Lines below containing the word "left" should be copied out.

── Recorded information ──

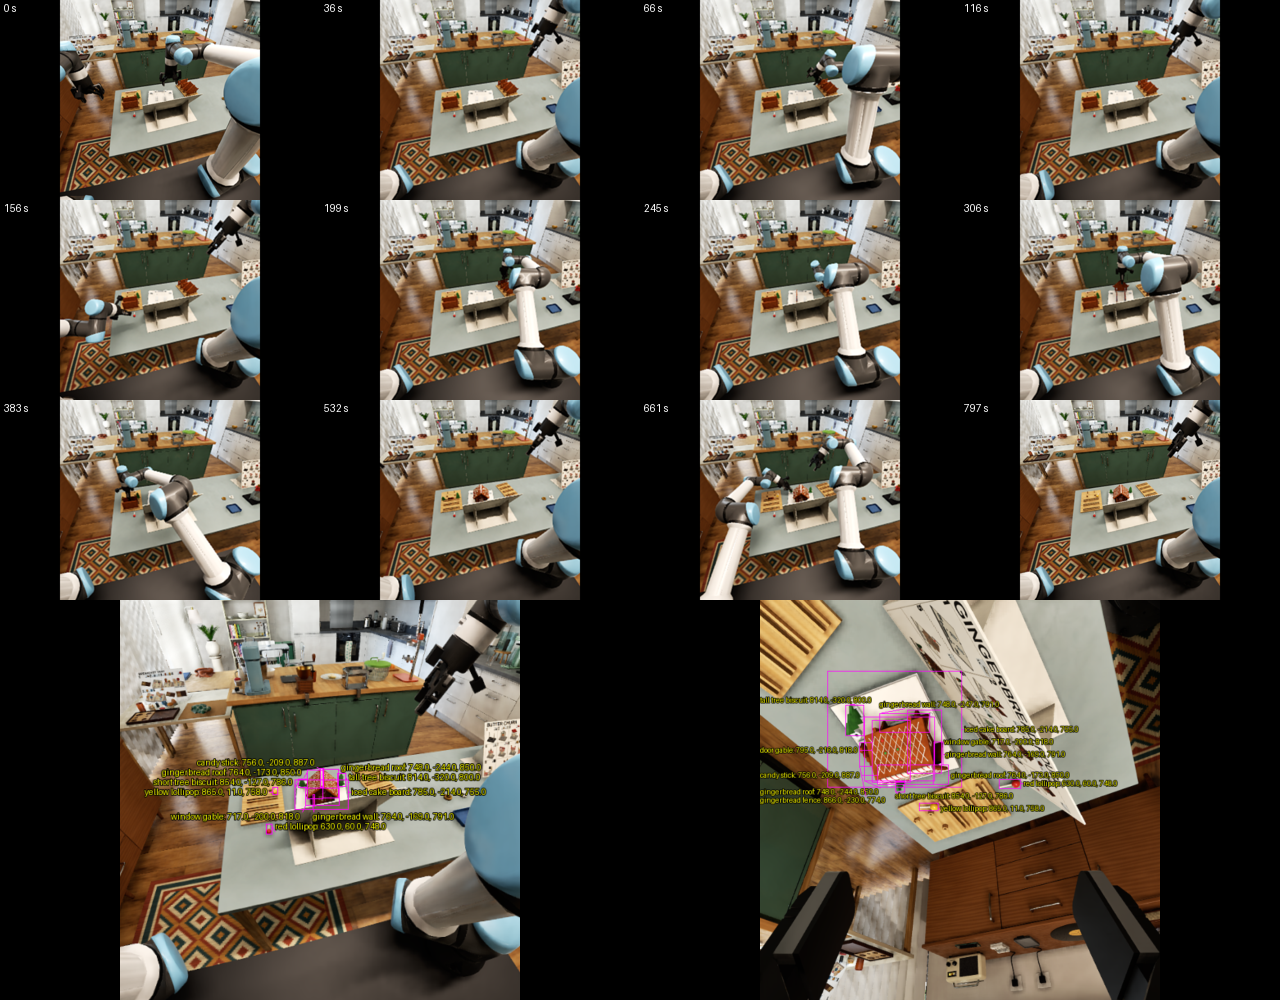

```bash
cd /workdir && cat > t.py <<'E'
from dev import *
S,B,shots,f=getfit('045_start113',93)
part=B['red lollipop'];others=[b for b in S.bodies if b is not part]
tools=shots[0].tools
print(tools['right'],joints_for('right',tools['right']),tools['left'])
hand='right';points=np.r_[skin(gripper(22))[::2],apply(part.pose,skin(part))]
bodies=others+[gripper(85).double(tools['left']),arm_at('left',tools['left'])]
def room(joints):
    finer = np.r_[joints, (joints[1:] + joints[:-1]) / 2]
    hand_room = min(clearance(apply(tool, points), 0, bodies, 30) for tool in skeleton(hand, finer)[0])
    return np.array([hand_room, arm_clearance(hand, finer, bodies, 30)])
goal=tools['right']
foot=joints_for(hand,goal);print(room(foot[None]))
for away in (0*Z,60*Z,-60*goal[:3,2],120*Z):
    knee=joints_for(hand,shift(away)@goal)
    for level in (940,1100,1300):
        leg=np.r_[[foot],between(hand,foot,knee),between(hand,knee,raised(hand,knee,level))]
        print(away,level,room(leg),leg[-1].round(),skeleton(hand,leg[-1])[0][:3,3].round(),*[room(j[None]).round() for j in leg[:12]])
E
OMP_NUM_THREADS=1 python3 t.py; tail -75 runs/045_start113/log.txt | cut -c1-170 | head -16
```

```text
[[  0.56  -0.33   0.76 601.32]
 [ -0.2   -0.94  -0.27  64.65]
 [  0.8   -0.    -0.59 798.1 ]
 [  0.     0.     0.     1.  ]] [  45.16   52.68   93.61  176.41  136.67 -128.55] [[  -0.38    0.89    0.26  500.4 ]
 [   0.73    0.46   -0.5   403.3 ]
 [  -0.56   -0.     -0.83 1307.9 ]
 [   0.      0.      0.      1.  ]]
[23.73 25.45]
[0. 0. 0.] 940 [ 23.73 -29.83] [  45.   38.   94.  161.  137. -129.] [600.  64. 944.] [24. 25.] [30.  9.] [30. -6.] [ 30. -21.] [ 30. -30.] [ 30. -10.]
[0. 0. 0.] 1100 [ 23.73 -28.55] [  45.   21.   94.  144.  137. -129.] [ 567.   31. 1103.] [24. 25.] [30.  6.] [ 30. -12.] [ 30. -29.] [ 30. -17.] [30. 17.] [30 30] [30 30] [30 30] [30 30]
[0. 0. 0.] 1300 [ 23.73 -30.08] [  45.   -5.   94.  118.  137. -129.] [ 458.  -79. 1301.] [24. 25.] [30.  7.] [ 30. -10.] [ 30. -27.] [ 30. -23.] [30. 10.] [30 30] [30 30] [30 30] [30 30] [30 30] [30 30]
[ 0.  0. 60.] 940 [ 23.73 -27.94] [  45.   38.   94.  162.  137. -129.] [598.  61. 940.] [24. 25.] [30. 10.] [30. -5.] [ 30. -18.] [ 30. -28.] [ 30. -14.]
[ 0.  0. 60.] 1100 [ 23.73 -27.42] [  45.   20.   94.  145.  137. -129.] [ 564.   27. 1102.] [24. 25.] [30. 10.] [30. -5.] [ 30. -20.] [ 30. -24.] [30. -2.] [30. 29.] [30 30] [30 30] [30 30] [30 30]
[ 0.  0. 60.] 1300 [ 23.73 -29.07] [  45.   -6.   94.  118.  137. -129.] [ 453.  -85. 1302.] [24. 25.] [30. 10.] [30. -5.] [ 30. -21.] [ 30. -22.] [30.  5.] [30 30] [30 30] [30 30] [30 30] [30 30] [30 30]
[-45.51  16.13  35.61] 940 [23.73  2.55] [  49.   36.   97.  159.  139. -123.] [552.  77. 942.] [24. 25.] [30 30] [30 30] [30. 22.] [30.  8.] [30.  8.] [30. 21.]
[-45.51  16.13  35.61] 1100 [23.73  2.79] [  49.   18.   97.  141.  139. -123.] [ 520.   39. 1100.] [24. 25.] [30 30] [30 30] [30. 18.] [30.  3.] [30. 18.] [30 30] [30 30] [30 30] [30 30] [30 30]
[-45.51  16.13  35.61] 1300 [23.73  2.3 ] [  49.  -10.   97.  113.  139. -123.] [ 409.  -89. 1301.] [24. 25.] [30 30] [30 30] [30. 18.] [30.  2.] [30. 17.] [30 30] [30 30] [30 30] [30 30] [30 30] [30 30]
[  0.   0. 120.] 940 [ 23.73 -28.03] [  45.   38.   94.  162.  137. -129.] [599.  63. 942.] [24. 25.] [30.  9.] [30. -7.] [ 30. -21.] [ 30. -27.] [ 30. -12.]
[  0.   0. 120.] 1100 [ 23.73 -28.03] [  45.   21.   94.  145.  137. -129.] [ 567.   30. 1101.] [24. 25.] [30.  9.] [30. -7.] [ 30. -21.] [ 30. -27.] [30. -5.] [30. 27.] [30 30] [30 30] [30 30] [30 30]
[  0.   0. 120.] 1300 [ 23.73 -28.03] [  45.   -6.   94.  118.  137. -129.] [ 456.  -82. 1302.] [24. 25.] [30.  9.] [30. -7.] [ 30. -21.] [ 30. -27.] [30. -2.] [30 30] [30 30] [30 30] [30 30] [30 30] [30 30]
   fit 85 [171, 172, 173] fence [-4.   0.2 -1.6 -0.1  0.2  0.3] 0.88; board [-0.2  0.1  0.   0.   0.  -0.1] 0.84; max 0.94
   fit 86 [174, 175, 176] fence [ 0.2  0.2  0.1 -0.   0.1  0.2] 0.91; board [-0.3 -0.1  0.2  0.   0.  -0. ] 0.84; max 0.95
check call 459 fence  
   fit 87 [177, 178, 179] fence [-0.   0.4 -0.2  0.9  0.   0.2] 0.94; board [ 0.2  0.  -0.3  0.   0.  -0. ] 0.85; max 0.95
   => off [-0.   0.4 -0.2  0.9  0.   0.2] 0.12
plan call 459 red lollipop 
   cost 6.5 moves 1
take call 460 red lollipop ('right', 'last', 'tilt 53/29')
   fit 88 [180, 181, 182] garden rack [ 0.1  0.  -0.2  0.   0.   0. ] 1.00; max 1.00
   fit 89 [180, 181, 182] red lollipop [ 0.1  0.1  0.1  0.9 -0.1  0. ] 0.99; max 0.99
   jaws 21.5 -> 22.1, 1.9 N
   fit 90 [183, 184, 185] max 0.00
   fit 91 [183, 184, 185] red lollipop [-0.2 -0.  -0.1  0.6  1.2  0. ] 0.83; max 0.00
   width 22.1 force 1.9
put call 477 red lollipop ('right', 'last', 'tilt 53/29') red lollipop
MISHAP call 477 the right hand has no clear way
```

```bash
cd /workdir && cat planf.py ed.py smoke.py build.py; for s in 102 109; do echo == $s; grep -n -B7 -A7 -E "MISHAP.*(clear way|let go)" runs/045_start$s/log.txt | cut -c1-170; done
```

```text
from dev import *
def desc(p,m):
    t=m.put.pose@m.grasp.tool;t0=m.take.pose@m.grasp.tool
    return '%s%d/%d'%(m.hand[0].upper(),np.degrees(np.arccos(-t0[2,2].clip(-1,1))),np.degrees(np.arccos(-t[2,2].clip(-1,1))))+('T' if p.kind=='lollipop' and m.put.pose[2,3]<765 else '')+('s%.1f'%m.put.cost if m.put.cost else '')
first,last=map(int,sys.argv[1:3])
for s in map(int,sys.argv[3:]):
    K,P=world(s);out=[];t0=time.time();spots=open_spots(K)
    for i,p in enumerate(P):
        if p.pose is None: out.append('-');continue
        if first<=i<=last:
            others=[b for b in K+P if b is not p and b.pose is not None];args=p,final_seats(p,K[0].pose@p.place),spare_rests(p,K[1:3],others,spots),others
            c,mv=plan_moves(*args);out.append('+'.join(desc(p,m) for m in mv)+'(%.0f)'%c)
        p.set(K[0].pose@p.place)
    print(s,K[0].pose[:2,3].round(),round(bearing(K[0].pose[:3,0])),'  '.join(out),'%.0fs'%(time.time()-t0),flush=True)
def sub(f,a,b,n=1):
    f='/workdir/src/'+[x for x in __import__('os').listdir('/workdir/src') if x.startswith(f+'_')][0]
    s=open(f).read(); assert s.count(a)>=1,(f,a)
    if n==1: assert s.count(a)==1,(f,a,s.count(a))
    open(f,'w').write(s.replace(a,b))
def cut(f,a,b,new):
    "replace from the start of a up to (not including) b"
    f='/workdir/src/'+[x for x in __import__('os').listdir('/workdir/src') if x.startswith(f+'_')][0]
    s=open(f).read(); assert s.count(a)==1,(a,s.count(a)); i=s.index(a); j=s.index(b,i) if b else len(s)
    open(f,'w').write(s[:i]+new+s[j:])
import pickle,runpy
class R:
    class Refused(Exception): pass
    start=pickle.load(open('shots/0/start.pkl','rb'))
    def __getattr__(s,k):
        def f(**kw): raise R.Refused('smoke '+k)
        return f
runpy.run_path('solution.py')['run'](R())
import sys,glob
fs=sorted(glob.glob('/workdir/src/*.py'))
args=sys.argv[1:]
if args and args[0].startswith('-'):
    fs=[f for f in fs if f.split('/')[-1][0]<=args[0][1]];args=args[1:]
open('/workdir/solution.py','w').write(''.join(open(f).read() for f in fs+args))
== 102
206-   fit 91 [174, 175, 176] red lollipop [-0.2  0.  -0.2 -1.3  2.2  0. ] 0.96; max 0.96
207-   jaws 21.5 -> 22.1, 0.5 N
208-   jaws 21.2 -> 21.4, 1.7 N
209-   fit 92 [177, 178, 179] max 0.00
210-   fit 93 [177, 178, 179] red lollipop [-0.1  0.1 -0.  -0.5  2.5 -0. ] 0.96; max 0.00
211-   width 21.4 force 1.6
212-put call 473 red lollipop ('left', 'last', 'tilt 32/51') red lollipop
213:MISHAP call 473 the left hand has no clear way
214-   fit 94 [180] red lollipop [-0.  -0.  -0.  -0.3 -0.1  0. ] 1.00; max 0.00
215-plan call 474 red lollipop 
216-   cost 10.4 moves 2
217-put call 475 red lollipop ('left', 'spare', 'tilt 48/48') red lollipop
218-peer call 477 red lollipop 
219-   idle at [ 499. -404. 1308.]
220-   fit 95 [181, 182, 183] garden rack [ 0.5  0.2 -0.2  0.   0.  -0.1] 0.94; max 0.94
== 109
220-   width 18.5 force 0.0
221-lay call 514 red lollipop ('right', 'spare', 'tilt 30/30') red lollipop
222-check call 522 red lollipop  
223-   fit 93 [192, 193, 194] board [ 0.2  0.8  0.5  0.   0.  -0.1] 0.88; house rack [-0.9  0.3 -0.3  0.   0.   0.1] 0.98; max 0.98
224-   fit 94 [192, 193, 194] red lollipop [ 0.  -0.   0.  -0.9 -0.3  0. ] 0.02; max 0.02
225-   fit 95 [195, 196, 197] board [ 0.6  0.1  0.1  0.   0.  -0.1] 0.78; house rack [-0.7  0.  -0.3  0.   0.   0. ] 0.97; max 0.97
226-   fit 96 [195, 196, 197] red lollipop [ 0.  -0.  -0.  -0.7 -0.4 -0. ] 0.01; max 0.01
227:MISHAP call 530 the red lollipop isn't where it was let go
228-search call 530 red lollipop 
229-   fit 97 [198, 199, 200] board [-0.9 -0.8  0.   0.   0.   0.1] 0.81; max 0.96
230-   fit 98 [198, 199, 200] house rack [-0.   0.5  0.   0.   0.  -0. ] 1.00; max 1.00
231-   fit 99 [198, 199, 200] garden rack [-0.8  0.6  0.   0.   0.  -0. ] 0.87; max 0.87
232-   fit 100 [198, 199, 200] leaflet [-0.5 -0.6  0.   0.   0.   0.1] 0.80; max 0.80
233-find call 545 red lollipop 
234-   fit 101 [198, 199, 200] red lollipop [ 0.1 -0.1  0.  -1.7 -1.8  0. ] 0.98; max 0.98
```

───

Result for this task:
print(tools['right'],joints_for('right',tools['right']),tools['left'])
bodies=others+[gripper(85).double(tools['left']),arm_at('left',tools['left'])]
212-put call 473 red lollipop ('left', 'last', 'tilt 32/51') red lollipop
213:MISHAP call 473 the left hand has no clear way
217-put call 475 red lollipop ('left', 'spare', 'tilt 48/48') red lollipop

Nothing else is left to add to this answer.